Ричер снова зевнул и добавил.
– Что ж, а вот я собираюсь хорошенько отдохнуть.
– Сегодня выдался отвратительный день, – заметила Нигли.
Ричер кивнул.
– Хуже не придумаешь. Но если тебе так не терпится, звони ночью. Только не вздумай меня будить лишь потому, что тебе захочется сообщить о результатах. Расскажешь о них завтра.
* * *
Дежурный офицер, заступивший на пост в ночную смену, договорился с шофером, чтобы Ричера и Нигли отвезли в мотель, где Джек сразу же отправился в свой номер. Здесь было тихо и пусто. Комнату прибрали в отсутствие Ричера, постель оказалась аккуратно заправленной, а коробка с вещами Джо исчезла. Джек опустился в кресло и подумал о том, успел ли Стивесант сообщить администратору мотеля, что номер Фролих больше ей не понадобится. Затем его начала угнетать ночная тишина, и Джек ясно ощутил, что в комнате чего-то не хватает. Чего-то такого, что должно находиться рядом с ним, но отсутствует. Чего именно так недоставало Джеку? Разумеется, присутствия Фролих. Сердце его болело. Она должна была быть здесь, а ее больше нет. Ведь последний раз, когда он находился в этой комнате, Фролих была рядом. Буквально этим утром. Она еще говорила о том, что именно сегодня все должно решиться: либо победа, либо поражение. А он заметил, что никакие поражения в его планы не входят…
А может быть, ему не хватало еще кого-то. Возможно, самого Джо. Может быть, чего-то совершенно другого. Впрочем, многое из его жизни ушло, и теперь этого не вернуть. Многое осталось невыполненным и невысказанным. Что же именно?

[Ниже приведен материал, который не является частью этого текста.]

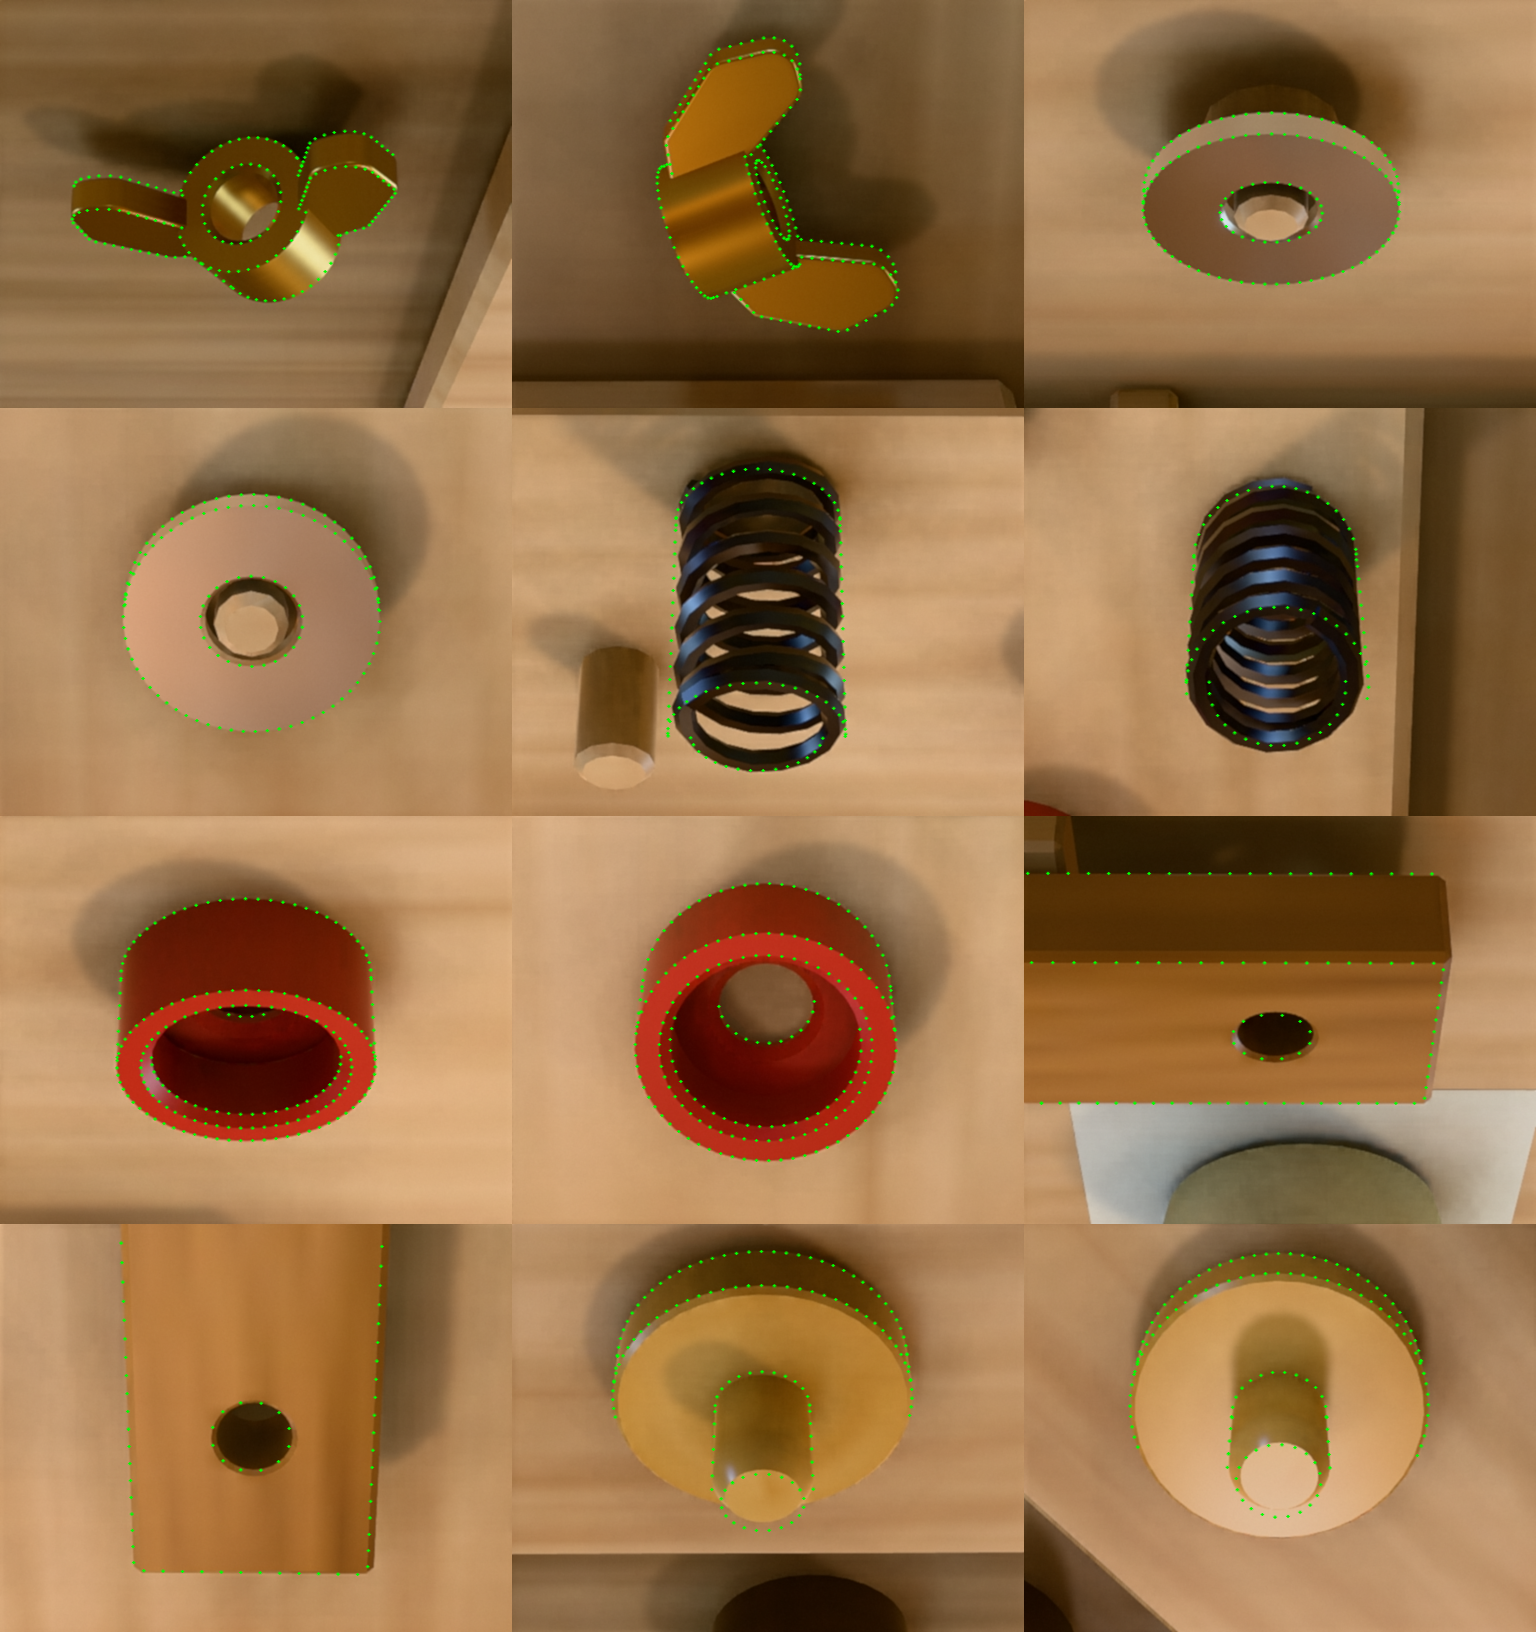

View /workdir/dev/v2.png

Вероятно, у него просто не выходила из головы военная карьера отца Армстронга. А может, и что-то гораздо более значительное. Чего же еще ему так не хватает? Он закрыл глаза и попытался сосредоточиться, но перед его мысленным взором опять возникло облачко кровавых брызг, исчезающее в солнечном свете. Джек открыл глаза, разделся и принял душ – в третий раз за сегодняшний день. Стоя под струями воды, он поймал себя на том, что упорно смотрит себе под ноги, словно ожидая увидеть, как покраснеет вода. Но она оставалась чистой и прозрачной.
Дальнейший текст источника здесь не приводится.